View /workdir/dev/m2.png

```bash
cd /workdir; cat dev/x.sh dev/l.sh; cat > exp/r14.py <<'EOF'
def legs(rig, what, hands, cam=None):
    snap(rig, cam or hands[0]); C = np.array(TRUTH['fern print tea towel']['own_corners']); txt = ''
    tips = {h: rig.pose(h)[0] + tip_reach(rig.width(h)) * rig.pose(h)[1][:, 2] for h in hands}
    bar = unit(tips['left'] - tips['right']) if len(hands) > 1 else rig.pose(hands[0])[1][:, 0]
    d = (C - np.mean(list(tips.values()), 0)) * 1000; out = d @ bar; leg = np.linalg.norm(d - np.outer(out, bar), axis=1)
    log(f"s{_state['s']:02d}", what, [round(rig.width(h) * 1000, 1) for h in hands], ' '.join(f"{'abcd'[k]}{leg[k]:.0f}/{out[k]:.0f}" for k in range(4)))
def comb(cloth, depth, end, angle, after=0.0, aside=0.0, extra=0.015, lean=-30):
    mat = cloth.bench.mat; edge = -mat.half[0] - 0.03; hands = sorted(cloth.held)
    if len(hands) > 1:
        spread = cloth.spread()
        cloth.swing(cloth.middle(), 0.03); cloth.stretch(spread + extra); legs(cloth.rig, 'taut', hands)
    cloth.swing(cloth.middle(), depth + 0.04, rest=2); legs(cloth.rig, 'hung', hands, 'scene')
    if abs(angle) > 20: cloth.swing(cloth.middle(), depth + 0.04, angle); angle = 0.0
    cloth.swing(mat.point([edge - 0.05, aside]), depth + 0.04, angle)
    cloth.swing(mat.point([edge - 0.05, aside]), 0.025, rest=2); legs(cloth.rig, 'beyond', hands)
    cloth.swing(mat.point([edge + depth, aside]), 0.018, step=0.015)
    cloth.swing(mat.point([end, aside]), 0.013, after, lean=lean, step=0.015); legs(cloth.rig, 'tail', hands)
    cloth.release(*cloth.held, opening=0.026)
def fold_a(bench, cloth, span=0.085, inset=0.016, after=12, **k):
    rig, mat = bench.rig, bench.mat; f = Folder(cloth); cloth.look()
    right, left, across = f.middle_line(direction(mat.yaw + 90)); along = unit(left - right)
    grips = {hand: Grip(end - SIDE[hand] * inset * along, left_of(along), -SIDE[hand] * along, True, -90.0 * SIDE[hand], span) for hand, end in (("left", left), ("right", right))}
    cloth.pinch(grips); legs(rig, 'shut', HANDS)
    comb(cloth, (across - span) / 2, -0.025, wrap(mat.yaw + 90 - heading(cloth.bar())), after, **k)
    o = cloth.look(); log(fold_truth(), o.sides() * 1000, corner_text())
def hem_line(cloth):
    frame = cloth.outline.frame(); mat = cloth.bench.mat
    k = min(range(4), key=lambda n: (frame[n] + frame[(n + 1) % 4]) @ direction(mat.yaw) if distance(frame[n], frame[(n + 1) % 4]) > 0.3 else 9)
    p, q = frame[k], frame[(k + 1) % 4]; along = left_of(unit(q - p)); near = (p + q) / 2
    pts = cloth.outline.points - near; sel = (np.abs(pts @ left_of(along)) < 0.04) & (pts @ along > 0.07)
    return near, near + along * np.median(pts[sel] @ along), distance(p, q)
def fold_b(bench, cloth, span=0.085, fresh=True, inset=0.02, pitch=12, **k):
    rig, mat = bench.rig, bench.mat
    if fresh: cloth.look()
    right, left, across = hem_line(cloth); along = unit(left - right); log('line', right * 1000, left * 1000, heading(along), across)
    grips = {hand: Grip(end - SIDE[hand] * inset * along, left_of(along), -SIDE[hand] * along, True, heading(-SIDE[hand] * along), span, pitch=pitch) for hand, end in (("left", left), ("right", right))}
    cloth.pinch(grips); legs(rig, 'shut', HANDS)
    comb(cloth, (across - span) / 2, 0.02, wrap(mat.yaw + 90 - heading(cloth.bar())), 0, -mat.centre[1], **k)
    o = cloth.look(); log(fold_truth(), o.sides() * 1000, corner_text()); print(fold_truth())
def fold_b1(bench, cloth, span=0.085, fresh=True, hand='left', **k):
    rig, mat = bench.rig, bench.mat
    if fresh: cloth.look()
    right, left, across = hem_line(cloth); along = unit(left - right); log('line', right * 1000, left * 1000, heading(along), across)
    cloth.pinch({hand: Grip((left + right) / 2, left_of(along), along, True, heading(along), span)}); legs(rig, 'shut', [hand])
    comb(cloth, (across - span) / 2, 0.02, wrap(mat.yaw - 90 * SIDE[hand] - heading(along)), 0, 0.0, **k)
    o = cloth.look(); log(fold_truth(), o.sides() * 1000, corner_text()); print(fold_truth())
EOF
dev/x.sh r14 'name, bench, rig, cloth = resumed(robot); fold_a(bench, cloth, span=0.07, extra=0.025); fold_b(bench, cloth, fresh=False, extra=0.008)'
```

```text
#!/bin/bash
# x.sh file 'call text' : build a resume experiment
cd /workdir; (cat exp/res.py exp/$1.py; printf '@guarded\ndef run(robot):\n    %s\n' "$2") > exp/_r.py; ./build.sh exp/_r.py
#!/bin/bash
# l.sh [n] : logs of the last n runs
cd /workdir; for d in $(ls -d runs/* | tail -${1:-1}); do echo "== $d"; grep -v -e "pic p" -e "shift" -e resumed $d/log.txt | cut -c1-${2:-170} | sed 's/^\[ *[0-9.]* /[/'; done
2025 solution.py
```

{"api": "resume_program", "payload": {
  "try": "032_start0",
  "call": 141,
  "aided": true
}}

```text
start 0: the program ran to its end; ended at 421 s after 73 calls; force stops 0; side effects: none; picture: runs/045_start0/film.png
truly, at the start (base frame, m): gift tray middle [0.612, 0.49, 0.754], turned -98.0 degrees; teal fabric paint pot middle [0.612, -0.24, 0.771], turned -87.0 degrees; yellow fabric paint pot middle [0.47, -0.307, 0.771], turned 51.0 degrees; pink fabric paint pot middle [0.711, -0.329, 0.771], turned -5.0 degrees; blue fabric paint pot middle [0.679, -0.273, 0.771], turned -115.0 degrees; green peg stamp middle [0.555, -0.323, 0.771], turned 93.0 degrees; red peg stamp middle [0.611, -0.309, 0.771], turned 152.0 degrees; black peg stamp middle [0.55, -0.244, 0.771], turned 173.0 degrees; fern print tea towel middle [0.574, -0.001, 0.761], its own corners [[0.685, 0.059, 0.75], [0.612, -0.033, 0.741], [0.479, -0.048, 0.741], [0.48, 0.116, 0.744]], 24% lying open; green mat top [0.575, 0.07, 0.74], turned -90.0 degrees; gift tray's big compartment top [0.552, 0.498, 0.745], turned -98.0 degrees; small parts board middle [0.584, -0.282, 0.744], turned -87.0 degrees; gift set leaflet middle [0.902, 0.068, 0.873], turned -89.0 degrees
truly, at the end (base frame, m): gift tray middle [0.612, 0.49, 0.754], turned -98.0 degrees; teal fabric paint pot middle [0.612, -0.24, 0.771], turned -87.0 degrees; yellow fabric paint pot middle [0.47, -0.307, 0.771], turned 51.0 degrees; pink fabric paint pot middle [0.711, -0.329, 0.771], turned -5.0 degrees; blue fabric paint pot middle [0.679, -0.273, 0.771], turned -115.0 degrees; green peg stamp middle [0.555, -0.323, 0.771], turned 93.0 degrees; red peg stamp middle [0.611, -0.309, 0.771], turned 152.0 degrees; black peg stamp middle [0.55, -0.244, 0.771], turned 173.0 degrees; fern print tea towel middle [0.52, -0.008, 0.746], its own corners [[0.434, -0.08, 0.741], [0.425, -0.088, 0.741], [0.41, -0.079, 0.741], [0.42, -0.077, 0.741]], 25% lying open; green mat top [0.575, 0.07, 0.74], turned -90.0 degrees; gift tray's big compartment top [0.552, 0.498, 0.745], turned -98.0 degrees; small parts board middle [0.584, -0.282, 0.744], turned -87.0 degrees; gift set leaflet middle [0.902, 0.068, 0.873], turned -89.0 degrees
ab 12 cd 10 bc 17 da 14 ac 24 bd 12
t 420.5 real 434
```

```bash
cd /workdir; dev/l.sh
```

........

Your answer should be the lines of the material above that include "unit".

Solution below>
    bar = unit(tips['left'] - tips['right']) if len(hands) > 1 else rig.pose(hands[0])[1][:, 0]
    right, left, across = f.middle_line(direction(mat.yaw + 90)); along = unit(left - right)
    p, q = frame[k], frame[(k + 1) % 4]; along = left_of(unit(q - p)); near = (p + q) / 2
    right, left, across = hem_line(cloth); along = unit(left - right); log('line', right * 1000, left * 1000, heading(along), across)
    right, left, across = hem_line(cloth); along = unit(left - right); log('line', right * 1000, left * 1000, heading(along), across)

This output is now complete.